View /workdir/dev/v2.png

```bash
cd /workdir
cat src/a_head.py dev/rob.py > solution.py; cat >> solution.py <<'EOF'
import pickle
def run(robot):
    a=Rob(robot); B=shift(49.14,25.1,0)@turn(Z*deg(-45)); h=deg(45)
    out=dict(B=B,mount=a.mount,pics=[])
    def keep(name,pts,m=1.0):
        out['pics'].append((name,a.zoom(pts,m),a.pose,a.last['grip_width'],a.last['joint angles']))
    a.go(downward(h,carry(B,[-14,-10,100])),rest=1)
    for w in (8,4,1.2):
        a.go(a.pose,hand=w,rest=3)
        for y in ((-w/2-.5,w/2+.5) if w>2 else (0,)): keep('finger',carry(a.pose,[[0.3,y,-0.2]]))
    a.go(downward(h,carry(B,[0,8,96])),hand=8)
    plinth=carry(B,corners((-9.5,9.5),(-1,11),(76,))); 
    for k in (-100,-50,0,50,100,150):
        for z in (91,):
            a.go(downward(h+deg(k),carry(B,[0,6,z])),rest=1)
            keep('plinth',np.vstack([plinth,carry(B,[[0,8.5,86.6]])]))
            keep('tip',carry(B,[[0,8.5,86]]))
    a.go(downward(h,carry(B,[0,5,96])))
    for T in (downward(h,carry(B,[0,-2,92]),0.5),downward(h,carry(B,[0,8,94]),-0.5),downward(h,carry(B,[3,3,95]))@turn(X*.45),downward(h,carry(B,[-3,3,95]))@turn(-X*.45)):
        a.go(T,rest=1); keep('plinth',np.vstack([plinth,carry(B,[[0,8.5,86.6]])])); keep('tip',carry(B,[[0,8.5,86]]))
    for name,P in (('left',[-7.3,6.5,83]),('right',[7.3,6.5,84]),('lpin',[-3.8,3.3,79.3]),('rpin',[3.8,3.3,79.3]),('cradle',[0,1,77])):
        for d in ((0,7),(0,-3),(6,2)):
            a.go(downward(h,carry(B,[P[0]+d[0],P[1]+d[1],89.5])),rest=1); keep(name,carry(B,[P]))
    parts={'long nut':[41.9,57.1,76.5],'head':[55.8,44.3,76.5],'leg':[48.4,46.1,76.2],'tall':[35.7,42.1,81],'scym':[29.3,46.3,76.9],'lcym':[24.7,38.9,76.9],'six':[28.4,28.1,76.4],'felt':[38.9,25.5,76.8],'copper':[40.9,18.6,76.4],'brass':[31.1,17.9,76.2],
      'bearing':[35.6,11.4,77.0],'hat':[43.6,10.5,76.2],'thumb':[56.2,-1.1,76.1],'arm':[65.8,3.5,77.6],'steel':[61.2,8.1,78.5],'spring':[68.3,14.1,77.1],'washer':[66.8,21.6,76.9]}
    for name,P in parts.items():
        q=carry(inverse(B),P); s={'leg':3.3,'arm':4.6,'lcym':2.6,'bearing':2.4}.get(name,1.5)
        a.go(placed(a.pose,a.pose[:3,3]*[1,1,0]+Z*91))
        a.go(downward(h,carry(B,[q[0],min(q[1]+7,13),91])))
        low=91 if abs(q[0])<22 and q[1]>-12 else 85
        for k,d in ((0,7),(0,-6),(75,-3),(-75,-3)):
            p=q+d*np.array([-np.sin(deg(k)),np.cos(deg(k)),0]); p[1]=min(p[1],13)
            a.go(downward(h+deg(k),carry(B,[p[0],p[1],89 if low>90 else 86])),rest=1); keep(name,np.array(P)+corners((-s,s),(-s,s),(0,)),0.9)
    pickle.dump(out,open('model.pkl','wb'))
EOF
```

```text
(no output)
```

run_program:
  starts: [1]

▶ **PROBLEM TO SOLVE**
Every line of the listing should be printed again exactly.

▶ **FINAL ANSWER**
View /workdir/dev/v2.png

```bash
cd /workdir
cat src/a_head.py dev/rob.py > solution.py; cat >> solution.py <<'EOF'
import pickle
def run(robot):
    a=Rob(robot); B=shift(49.14,25.1,0)@turn(Z*deg(-45)); h=deg(45)
    out=dict(B=B,mount=a.mount,pics=[])
    def keep(name,pts,m=1.0):
        out['pics'].append((name,a.zoom(pts,m),a.pose,a.last['grip_width'],a.last['joint angles']))
    a.go(downward(h,carry(B,[-14,-10,100])),rest=1)
    for w in (8,4,1.2):
        a.go(a.pose,hand=w,rest=3)
        for y in ((-w/2-.5,w/2+.5) if w>2 else (0,)): keep('finger',carry(a.pose,[[0.3,y,-0.2]]))
    a.go(downward(h,carry(B,[0,8,96])),hand=8)
    plinth=carry(B,corners((-9.5,9.5),(-1,11),(76,))); 
    for k in (-100,-50,0,50,100,150):
        for z in (91,):
            a.go(downward(h+deg(k),carry(B,[0,6,z])),rest=1)
            keep('plinth',np.vstack([plinth,carry(B,[[0,8.5,86.6]])]))
            keep('tip',carry(B,[[0,8.5,86]]))
    a.go(downward(h,carry(B,[0,5,96])))
    for T in (downward(h,carry(B,[0,-2,92]),0.5),downward(h,carry(B,[0,8,94]),-0.5),downward(h,carry(B,[3,3,95]))@turn(X*.45),downward(h,carry(B,[-3,3,95]))@turn(-X*.45)):
        a.go(T,rest=1); keep('plinth',np.vstack([plinth,carry(B,[[0,8.5,86.6]])])); keep('tip',carry(B,[[0,8.5,86]]))
    for name,P in (('left',[-7.3,6.5,83]),('right',[7.3,6.5,84]),('lpin',[-3.8,3.3,79.3]),('rpin',[3.8,3.3,79.3]),('cradle',[0,1,77])):
        for d in ((0,7),(0,-3),(6,2)):
            a.go(downward(h,carry(B,[P[0]+d[0],P[1]+d[1],89.5])),rest=1); keep(name,carry(B,[P]))
    parts={'long nut':[41.9,57.1,76.5],'head':[55.8,44.3,76.5],'leg':[48.4,46.1,76.2],'tall':[35.7,42.1,81],'scym':[29.3,46.3,76.9],'lcym':[24.7,38.9,76.9],'six':[28.4,28.1,76.4],'felt':[38.9,25.5,76.8],'copper':[40.9,18.6,76.4],'brass':[31.1,17.9,76.2],
      'bearing':[35.6,11.4,77.0],'hat':[43.6,10.5,76.2],'thumb':[56.2,-1.1,76.1],'arm':[65.8,3.5,77.6],'steel':[61.2,8.1,78.5],'spring':[68.3,14.1,77.1],'washer':[66.8,21.6,76.9]}
    for name,P in parts.items():
        q=carry(inverse(B),P); s={'leg':3.3,'arm':4.6,'lcym':2.6,'bearing':2.4}.get(name,1.5)
        a.go(placed(a.pose,a.pose[:3,3]*[1,1,0]+Z*91))
        a.go(downward(h,carry(B,[q[0],min(q[1]+7,13),91])))
        low=91 if abs(q[0])<22 and q[1]>-12 else 85
        for k,d in ((0,7),(0,-6),(75,-3),(-75,-3)):
            p=q+d*np.array([-np.sin(deg(k)),np.cos(deg(k)),0]); p[1]=min(p[1],13)
            a.go(downward(h+deg(k),carry(B,[p[0],p[1],89 if low>90 else 86])),rest=1); keep(name,np.array(P)+corners((-s,s),(-s,s),(0,)),0.9)
    pickle.dump(out,open('model.pkl','wb'))
EOF
```

```text
(no output)
```

run_program:
  starts: [1]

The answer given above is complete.